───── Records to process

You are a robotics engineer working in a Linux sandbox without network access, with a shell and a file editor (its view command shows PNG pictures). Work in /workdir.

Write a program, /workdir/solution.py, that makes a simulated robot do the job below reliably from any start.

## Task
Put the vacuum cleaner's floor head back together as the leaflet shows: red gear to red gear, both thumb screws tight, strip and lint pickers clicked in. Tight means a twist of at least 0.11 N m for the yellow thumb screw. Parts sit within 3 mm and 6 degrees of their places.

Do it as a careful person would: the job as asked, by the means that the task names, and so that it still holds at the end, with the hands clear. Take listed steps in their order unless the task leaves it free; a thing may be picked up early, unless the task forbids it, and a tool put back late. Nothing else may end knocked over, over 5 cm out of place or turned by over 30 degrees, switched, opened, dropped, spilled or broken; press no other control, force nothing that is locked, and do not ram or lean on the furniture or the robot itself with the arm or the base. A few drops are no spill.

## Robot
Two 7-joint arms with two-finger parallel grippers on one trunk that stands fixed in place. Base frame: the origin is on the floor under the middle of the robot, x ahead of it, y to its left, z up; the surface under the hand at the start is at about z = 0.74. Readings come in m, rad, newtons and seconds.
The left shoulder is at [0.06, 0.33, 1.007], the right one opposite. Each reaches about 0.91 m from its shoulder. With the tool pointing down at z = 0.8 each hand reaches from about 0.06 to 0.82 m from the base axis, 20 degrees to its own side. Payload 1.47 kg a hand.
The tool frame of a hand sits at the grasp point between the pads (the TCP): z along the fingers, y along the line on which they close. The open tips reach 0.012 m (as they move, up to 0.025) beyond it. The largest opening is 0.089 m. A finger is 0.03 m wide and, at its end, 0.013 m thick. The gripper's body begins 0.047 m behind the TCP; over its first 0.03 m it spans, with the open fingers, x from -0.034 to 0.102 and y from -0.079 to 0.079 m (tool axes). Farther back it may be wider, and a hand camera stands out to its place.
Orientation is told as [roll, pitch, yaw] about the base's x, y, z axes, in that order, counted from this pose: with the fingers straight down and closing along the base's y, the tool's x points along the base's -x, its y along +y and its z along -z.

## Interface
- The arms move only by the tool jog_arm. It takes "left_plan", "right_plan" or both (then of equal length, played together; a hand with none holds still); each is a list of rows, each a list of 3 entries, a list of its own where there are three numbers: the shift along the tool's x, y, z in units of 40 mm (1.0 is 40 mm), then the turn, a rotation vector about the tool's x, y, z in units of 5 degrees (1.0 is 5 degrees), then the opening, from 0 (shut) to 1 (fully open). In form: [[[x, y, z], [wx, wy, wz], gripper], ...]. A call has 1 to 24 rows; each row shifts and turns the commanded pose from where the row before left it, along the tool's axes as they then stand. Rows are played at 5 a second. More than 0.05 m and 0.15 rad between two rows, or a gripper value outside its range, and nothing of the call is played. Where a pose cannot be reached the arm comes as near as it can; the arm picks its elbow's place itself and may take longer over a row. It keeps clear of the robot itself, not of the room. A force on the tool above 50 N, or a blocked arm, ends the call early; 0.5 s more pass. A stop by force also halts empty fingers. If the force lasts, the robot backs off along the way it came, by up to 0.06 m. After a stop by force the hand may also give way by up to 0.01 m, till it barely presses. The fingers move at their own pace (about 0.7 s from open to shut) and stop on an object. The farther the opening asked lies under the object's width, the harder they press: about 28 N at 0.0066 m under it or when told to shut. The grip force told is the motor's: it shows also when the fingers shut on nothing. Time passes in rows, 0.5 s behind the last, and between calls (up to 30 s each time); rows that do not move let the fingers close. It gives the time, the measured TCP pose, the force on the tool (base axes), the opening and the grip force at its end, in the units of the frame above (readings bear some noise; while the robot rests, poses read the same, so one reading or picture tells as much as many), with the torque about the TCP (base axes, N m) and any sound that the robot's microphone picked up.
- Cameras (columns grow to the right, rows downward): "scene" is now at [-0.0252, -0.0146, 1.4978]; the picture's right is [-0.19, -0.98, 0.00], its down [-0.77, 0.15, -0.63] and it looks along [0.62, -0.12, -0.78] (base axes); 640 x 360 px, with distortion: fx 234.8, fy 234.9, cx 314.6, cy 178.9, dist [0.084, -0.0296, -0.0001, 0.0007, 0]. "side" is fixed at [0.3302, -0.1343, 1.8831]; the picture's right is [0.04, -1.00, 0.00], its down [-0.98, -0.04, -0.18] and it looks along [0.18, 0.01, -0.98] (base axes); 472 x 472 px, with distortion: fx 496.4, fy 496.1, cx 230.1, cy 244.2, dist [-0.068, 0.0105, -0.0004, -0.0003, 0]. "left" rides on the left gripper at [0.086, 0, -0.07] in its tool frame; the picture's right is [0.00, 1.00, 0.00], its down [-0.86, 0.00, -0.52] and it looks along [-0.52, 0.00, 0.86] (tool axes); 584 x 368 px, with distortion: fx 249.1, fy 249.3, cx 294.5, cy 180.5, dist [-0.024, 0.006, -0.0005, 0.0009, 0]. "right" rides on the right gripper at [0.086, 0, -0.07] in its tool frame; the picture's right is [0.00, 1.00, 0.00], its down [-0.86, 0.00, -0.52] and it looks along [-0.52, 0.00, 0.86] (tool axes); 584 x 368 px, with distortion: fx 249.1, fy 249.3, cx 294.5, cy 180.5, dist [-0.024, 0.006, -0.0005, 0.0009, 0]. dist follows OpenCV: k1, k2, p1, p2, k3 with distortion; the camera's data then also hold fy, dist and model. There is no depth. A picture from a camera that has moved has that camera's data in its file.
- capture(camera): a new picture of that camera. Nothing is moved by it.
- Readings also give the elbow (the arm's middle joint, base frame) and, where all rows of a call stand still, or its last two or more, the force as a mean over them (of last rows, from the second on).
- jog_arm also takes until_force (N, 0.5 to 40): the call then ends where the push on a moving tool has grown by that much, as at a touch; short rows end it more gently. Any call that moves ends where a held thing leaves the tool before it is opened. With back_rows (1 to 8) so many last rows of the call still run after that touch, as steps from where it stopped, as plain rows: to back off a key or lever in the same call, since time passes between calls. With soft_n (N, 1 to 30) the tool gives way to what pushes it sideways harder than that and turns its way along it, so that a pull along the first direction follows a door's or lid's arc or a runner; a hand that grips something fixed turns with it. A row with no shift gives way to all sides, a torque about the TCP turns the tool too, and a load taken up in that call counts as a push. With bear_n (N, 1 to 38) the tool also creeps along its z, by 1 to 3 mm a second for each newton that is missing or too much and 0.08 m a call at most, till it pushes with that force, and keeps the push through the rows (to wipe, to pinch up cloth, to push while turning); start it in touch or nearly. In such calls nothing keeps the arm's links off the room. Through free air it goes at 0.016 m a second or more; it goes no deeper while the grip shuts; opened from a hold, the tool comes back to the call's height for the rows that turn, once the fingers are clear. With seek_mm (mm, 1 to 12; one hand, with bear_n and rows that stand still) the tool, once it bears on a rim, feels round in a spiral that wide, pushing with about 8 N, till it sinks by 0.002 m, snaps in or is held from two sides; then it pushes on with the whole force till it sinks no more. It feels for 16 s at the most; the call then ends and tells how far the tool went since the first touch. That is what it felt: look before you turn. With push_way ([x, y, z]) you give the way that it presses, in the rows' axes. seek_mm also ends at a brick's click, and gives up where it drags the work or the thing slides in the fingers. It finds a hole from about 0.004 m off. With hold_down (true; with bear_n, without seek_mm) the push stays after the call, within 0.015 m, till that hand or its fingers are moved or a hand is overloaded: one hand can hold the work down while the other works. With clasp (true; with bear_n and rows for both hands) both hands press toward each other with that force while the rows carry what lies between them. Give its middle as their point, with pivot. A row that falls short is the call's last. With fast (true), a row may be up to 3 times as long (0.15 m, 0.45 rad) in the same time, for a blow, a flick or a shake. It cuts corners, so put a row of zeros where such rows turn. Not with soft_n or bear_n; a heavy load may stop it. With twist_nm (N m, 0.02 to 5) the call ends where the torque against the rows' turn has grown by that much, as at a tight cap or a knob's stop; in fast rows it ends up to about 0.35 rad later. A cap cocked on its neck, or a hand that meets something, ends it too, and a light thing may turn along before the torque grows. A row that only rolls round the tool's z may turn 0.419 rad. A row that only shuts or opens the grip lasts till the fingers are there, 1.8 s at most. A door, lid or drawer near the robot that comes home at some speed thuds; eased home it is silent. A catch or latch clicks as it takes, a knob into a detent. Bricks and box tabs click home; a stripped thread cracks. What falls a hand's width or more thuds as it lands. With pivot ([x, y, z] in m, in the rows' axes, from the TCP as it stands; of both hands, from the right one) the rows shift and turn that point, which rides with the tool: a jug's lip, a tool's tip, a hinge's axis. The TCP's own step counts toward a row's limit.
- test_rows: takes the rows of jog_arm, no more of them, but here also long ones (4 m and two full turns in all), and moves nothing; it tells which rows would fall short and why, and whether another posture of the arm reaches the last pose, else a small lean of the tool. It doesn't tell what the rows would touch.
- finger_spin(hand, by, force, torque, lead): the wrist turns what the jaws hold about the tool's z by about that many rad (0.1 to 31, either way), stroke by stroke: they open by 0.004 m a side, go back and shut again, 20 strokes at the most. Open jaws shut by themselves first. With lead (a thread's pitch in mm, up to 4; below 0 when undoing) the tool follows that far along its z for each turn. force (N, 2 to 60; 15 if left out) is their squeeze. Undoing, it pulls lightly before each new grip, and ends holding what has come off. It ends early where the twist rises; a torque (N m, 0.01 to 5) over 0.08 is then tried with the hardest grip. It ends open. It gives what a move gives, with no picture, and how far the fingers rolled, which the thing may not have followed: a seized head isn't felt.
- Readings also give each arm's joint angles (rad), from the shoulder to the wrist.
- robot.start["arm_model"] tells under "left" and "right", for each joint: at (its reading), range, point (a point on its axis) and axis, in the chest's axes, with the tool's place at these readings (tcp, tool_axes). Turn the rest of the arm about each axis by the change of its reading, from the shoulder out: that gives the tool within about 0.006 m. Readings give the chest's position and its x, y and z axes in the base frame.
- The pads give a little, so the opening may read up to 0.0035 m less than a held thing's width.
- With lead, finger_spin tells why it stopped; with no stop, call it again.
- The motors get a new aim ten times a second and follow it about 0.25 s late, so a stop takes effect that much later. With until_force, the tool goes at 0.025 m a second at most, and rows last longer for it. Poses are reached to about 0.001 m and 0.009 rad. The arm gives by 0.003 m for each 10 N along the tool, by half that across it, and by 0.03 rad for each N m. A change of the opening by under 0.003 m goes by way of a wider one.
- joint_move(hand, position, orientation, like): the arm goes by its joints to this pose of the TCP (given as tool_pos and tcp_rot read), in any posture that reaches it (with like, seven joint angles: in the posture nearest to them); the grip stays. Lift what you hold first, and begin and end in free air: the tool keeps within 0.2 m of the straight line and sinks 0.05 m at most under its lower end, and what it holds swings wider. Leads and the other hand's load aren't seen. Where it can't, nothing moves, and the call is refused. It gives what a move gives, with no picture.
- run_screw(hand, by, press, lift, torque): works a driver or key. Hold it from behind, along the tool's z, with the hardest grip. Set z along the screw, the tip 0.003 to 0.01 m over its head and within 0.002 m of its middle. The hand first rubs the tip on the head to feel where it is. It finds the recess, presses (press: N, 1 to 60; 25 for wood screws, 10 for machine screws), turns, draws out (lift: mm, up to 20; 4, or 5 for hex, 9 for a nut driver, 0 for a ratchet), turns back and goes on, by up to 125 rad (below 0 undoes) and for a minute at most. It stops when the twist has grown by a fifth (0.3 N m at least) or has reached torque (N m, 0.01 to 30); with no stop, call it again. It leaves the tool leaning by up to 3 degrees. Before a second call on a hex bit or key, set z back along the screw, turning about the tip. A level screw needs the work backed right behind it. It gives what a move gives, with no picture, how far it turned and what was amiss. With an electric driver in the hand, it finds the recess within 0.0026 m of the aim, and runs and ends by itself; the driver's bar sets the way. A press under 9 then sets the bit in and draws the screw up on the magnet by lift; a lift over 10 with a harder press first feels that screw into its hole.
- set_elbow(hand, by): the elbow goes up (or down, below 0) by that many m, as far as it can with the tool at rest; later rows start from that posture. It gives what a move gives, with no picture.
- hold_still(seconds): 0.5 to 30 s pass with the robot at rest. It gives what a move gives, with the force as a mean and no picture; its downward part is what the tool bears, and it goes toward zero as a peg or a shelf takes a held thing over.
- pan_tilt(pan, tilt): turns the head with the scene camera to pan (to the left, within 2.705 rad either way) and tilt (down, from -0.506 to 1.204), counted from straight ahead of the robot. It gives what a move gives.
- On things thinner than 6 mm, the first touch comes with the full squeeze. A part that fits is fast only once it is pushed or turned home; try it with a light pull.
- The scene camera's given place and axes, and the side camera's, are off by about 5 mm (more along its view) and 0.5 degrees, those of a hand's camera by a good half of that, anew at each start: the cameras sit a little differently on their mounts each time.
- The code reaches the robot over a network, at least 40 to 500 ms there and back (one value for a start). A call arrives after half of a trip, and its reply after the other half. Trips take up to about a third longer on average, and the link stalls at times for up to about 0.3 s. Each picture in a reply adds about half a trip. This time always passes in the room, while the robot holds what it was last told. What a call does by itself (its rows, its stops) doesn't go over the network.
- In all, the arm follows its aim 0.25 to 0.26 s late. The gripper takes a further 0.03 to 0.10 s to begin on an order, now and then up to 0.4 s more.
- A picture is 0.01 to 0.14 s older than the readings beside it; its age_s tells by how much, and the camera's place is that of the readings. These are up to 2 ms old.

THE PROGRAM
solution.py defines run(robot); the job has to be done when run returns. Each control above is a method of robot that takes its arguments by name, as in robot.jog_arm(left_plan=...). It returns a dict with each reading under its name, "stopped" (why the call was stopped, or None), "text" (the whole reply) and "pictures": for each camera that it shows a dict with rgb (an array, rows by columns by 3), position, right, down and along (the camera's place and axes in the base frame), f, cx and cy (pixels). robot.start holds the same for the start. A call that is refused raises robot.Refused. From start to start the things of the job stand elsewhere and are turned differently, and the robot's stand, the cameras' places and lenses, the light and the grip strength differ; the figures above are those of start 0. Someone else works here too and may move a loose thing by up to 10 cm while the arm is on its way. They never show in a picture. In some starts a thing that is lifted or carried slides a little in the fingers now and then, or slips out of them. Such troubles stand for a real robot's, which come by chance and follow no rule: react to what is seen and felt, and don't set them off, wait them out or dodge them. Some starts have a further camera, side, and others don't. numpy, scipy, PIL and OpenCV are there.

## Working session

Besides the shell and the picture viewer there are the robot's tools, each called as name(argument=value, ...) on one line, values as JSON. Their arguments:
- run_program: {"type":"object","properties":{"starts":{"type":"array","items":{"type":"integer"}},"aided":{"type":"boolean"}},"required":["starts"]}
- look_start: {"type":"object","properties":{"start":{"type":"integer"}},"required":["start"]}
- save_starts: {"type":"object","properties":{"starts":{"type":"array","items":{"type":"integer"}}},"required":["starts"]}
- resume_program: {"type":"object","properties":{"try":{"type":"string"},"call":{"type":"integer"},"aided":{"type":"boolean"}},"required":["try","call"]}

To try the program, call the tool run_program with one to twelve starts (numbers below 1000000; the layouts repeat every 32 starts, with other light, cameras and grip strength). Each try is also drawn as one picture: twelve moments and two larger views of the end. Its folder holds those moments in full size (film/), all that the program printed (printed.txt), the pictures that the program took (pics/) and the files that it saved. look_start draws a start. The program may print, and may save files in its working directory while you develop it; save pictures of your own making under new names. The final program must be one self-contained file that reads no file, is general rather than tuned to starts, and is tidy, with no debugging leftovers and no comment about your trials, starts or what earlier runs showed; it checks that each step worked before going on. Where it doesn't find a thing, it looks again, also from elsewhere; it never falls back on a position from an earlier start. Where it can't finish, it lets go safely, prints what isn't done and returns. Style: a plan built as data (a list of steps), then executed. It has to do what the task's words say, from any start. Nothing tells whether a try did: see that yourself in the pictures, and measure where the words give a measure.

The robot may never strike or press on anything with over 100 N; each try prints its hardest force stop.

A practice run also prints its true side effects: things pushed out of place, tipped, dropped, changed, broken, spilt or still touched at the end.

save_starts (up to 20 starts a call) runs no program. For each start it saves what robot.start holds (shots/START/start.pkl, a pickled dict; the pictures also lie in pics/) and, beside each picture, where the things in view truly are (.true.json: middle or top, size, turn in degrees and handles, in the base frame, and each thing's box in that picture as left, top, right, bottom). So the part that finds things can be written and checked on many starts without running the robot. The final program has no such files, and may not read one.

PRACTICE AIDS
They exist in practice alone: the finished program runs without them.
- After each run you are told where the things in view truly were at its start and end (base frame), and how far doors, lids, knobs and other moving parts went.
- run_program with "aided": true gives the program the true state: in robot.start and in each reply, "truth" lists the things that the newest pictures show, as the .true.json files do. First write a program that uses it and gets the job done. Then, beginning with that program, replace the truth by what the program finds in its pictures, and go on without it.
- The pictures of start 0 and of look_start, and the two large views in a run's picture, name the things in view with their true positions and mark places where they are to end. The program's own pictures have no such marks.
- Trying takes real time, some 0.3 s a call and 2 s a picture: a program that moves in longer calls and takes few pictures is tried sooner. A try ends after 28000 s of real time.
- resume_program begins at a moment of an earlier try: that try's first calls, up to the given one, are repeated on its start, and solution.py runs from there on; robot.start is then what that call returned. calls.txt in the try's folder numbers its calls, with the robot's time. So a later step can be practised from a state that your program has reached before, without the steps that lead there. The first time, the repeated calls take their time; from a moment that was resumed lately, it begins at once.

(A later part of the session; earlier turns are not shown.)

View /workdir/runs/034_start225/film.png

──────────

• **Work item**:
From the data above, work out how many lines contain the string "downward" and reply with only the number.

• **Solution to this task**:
2